Les hauts magistrats qui composent la Cour constitutionnelle ont repris du service, le samedi 16 octobre dernier, à travers la rentrée judiciaire 2021-2022, ouverte par le président de cette juridiction, Dieudonné Kaluba, au cours d’une cérémonie officielle organisée dans la salle de spectacles du Palais du peuple.

Placée sous le thème : « Les grandes tendances jurisprudentielles de la Cour constitutionnelle de la République Démocratique du Congo », cette rentrée judiciaire s’est déroulée en présence du premier ministre, Jean-Michel Sama Lukonde, qui a représenté le président de la République.

Dans son discours doctrinal axé sur six points essentiels, à savoir : le contrôle de constitutionnalité, l’interprétation de la constitution, la déclaration du patrimoine, les erreurs matérielles contenues dans un arrêt, le conflit d’attribution des compétences devant la Cour constitutionnelle et enfin la présentation des statistiques judiciaires de la Cour, le professeur Kaluba Dibwa a motivé le choix de ce sujet « par la nécessité de mettre en évidence les grandes orientations prises par cette instance dans chaque matière relevant de sa compétence permettant ainsi à l’opinion publique de comprendre l’instruction globale de son activité déterminée par sa saisine. »

2.979 arrêts rendus depuis 2015

Faisant les statistiques des travaux de la Haute cour depuis son installation, le juge-président Dieudonné Kaluba a laissé entendre que son institution a déjà enregistré 3.335 affaires depuis 2015. « Depuis avril 2015 date de son installation au 19 septembre 2021, la Cour constitutionnelle a enregistré 3.335 Affaires, et rendu toutes matières confondues 2979 arrêts. »

Ces données statistiques se résument comme suit : sur 1.745 affaires inscrites en matière de contrôle de constitutionnalité, d’interprétation ou d’appréciation de la conformité à la constitution, 1.482 décisions ont été prononcées, indique-t-il. « En 2015, 66 affaires dont 19 statuant sur le contrôle de constitutionnalité, 12 concernant l’interprétation de certaines dispositions de la constitution, 35 en appréciation de la conformité à la constitution. En 2016, 51 dont 38 en matière de contrôle de constitutionnalité, 12 en matière d’interprétation, un arrêt en appréciation de la conformité de la constitution. En 2017, 87 arrêts rendus relatifs au contrôle de constitutionnalité. En 2018, 65 dont 56 en matière de contrôle de constitutionnalité, 9 en appréciation de la conformité à la constitution ; en 2019, 48 dont 7 en matière de constitutionnalité, 13 en matière d’interprétation et 28 en appréciation de la conformité à la constitution. En 2020, 571 arrêts rendus dont 306 au premier trimestre, 45 au deuxième trimestre, 21 au 3e trimestre et 209 au 4e trimestre. En 2021, 594 arrêts rendus dont 396 au premier trimestre, 114 au 2e trimestre et 84 à la fin du 3e trimestre », a explicité Dieudonné Kaluba.

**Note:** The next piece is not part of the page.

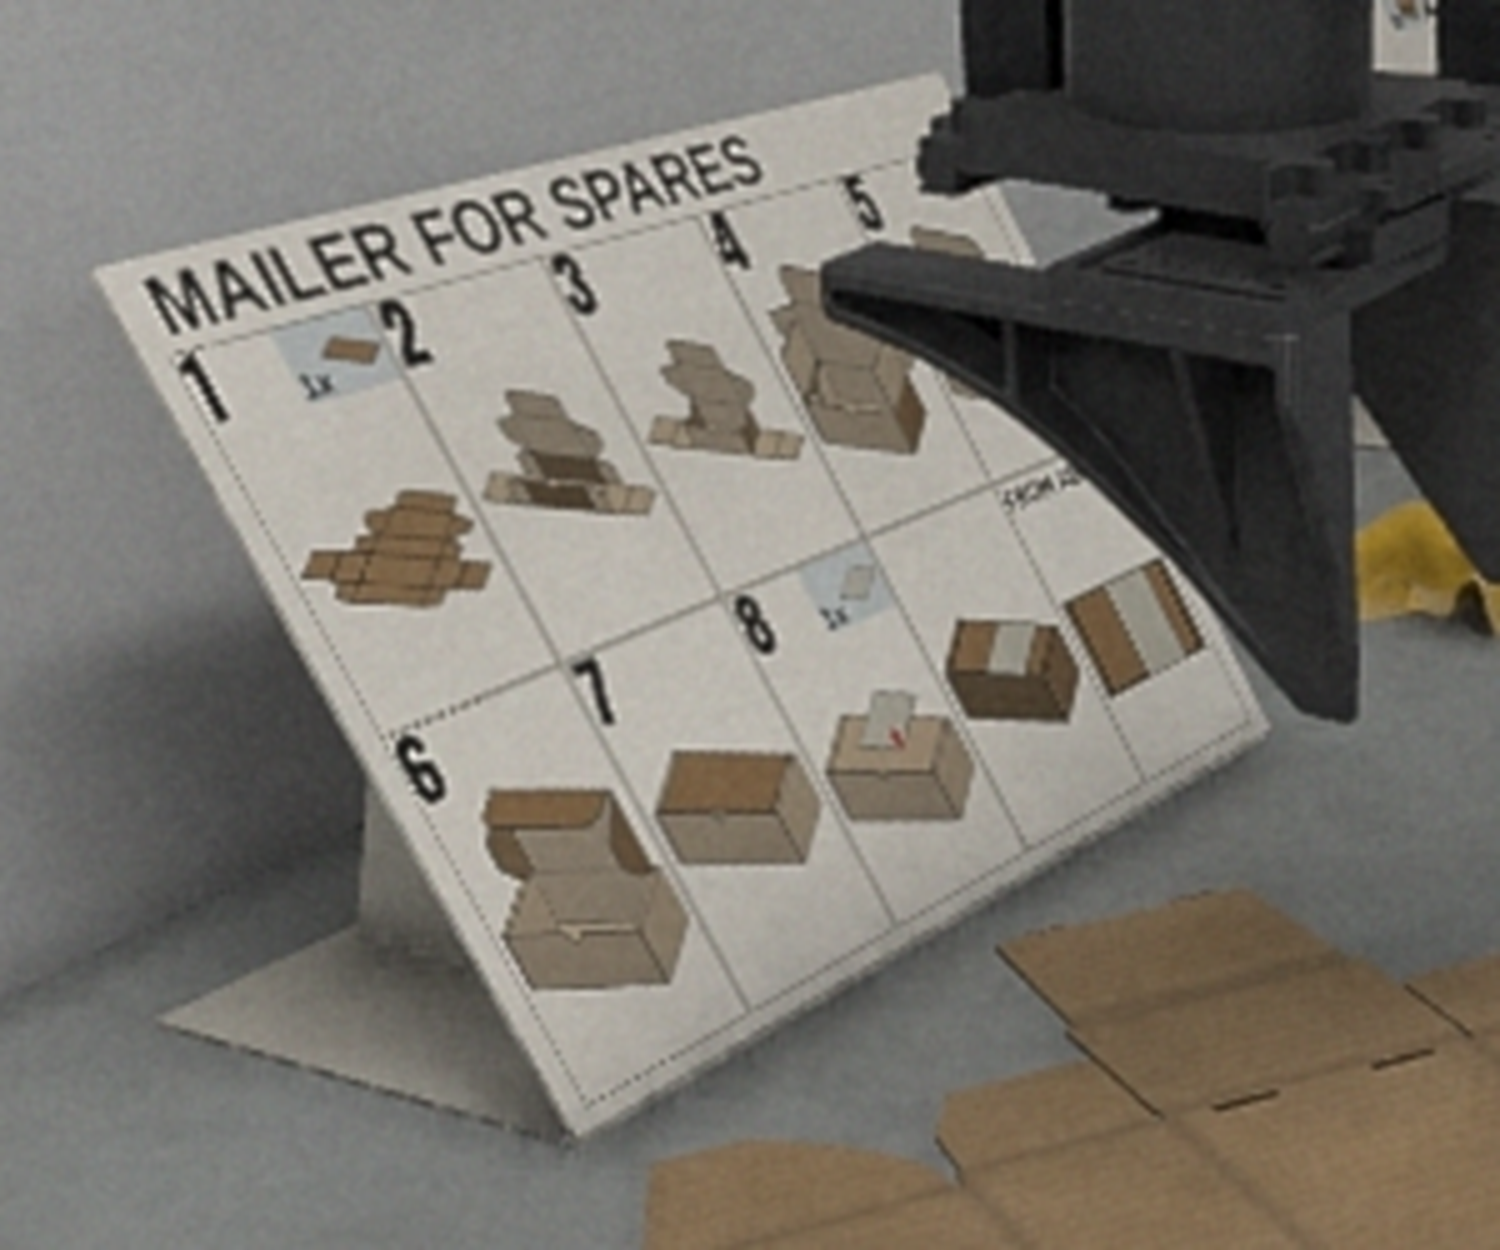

Le grief électoral a enregistré 1.220 requêtes en 2019

Revenant sur le processus électoral de 2018-2019, le président de la Cour constitutionnelle, Dieudonné Kaluba a laissé entendre que le grief électoral a enrôlé 1.220 requêtes, lors des scrutins de 2018-2019. Toutes ces requêtes ont été examinées et des arrêts ont été rendus. « 7 en rapport avec les contentieux des listes à l’élection présidentielle, 3 en rapport avec les contentieux des résultats provisoires à l’élection présidentielle, 1.169 en rapport avec les contentieux des résultats provisoires aux législatives nationales, 4 en rapport avec les contentieux des candidatures à l’élection sénatoriale, 37 en rapport avec les contentieux des résultats provisoires à l’élection des sénateurs. Durant cette période, il a été aussi prononcé un arrêt de donner acte de la prestation de serment du Président de la République », a ajouté le président de la Cour constitutionnelle.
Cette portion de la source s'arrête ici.